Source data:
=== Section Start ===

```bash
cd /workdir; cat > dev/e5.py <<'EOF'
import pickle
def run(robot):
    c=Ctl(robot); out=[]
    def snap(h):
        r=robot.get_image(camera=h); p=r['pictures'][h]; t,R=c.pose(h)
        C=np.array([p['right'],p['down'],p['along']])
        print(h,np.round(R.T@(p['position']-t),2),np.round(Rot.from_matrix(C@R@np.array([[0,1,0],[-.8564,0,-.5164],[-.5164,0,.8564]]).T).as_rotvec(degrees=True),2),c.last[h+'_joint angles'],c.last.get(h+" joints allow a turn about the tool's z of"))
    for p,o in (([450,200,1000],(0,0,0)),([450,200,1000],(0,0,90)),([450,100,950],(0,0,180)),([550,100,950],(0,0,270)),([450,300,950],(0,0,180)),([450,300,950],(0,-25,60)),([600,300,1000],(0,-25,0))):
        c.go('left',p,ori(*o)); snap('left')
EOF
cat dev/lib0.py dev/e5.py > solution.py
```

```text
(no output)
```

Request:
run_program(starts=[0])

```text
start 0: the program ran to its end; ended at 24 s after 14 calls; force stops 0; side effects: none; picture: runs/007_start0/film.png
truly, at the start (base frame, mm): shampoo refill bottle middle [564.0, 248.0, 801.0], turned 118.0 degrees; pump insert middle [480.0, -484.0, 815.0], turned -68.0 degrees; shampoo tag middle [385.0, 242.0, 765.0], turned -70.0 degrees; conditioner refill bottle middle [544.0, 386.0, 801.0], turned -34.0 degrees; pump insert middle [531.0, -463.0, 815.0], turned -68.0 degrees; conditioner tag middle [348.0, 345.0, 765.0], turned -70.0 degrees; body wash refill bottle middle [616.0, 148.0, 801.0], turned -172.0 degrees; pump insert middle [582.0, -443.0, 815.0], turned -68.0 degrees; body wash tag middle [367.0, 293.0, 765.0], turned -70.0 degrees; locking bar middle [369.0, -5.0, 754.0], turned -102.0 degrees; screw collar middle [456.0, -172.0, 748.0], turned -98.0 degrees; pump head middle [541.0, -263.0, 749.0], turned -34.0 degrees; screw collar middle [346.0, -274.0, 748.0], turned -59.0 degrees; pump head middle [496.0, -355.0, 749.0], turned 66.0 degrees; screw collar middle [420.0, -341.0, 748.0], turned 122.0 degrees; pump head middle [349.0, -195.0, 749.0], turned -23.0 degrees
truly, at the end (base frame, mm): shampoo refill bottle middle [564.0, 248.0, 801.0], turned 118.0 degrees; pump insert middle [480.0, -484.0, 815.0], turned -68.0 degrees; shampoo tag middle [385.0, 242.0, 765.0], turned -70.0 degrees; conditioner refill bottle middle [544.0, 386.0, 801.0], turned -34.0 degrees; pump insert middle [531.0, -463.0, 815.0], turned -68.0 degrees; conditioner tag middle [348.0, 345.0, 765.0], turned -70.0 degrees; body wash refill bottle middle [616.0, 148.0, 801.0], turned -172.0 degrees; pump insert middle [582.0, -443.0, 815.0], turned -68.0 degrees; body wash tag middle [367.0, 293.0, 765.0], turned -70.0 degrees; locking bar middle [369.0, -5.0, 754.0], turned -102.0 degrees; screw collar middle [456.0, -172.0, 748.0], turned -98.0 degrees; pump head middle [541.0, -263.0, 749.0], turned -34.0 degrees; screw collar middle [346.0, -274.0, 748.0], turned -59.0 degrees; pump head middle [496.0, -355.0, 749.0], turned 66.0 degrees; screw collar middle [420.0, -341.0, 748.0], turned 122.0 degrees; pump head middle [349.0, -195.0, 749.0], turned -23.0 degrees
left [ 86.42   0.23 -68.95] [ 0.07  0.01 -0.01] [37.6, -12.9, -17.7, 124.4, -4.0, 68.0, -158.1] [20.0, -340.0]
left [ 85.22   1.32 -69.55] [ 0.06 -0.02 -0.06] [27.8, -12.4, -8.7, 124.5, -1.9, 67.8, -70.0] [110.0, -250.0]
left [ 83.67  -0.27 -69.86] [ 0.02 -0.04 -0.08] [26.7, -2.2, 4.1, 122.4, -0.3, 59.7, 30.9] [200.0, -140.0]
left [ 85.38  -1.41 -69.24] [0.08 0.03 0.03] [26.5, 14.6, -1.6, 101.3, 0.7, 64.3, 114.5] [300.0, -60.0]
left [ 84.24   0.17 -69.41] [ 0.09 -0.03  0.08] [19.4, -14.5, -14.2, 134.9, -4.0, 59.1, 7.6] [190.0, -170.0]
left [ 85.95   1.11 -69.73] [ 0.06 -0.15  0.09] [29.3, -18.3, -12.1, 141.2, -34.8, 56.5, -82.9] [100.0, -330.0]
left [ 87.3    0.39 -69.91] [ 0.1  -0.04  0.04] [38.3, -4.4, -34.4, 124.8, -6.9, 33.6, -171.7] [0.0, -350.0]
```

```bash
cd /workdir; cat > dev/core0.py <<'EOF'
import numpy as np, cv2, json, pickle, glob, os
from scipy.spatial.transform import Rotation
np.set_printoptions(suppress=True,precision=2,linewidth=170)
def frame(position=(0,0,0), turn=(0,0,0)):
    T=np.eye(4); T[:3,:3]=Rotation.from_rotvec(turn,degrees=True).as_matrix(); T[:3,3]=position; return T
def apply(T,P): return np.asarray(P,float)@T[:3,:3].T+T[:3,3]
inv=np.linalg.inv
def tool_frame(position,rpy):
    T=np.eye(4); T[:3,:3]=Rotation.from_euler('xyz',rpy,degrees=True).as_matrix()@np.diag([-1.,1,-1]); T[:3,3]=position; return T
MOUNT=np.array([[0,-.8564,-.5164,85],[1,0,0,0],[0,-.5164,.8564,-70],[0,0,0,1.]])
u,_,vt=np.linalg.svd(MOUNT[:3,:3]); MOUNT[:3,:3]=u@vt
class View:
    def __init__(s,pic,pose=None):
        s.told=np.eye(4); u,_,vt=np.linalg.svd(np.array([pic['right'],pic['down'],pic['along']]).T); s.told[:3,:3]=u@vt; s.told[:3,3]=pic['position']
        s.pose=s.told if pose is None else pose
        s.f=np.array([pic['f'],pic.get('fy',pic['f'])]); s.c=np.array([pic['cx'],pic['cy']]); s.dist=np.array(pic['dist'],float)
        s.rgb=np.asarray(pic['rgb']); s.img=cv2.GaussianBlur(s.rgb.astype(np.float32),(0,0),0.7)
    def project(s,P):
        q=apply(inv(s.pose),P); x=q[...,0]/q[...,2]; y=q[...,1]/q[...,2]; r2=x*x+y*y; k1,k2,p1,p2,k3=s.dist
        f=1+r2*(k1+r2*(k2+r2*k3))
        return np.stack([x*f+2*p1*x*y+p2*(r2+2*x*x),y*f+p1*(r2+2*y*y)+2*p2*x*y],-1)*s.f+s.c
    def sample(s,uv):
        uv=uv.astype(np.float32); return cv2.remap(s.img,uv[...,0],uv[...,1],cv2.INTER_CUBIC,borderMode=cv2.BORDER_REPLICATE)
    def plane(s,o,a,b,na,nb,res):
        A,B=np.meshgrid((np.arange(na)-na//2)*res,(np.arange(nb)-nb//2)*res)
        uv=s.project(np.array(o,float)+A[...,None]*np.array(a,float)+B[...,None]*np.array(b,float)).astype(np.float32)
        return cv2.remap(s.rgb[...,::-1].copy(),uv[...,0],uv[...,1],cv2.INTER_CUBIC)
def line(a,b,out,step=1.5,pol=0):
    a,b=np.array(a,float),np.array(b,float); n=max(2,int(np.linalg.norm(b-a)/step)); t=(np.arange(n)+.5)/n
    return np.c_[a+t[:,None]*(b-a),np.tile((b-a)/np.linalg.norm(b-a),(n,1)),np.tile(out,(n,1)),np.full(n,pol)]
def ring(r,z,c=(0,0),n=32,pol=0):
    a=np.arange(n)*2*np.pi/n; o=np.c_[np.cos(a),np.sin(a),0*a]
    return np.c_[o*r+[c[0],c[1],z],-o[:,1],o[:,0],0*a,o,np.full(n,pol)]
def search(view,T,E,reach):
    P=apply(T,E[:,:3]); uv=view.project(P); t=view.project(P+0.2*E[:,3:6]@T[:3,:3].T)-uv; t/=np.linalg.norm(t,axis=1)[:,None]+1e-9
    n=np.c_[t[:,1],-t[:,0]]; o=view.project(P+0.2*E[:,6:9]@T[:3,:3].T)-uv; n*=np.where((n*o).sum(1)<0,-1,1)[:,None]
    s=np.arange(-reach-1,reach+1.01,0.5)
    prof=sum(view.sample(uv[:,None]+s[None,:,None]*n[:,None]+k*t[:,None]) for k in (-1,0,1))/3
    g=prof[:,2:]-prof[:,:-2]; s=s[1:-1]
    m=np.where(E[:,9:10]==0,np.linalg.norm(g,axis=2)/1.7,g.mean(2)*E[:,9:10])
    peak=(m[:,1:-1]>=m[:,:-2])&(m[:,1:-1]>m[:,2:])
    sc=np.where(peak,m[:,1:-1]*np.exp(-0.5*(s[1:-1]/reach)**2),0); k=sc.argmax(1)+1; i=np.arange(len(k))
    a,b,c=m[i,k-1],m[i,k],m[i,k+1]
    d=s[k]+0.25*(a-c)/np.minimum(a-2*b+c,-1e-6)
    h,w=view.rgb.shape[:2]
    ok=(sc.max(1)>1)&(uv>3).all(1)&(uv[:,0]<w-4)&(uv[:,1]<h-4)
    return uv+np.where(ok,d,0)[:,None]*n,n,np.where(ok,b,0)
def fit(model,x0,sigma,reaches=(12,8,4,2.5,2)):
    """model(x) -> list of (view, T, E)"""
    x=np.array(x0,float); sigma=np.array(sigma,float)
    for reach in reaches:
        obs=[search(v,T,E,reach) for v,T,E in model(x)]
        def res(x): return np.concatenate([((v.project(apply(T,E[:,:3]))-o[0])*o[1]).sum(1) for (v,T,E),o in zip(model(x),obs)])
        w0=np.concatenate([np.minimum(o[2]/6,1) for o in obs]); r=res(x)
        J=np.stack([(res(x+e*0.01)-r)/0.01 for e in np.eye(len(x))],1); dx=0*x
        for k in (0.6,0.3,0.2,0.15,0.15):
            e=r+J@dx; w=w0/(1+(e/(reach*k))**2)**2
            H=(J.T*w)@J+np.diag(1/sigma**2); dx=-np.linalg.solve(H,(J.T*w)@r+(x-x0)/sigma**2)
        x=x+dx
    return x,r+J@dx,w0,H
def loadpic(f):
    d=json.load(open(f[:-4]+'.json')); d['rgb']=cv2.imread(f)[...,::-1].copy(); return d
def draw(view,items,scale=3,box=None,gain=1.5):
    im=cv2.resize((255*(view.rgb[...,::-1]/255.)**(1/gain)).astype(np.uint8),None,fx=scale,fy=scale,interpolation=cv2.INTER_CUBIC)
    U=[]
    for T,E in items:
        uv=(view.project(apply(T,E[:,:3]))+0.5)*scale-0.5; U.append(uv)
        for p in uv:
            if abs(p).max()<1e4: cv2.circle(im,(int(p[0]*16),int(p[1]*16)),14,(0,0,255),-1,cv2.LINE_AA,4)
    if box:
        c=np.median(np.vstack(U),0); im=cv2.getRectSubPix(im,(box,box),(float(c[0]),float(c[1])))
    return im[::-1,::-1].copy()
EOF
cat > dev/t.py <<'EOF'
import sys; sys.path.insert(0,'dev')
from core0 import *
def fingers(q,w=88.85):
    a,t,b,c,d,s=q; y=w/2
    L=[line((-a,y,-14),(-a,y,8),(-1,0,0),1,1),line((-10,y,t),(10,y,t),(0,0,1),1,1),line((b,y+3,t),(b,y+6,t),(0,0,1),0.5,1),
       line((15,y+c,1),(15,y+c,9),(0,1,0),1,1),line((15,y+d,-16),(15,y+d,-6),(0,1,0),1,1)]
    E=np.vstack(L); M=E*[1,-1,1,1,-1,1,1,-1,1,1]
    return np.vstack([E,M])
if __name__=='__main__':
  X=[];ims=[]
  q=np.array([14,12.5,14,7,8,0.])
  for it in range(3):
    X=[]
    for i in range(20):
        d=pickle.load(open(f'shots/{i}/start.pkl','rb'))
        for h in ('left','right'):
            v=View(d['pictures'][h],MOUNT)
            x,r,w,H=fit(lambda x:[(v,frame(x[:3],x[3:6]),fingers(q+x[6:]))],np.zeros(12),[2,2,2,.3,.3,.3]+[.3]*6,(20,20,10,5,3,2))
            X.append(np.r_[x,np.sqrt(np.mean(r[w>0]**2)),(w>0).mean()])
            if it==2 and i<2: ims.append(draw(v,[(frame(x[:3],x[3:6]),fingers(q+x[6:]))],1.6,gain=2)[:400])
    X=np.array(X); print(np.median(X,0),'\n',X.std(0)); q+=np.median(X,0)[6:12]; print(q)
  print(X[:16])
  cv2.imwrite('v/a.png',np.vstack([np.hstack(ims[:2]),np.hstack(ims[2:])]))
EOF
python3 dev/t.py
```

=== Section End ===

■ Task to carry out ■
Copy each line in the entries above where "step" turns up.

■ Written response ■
def line(a,b,out,step=1.5,pol=0):
    a,b=np.array(a,float),np.array(b,float); n=max(2,int(np.linalg.norm(b-a)/step)); t=(np.arange(n)+.5)/n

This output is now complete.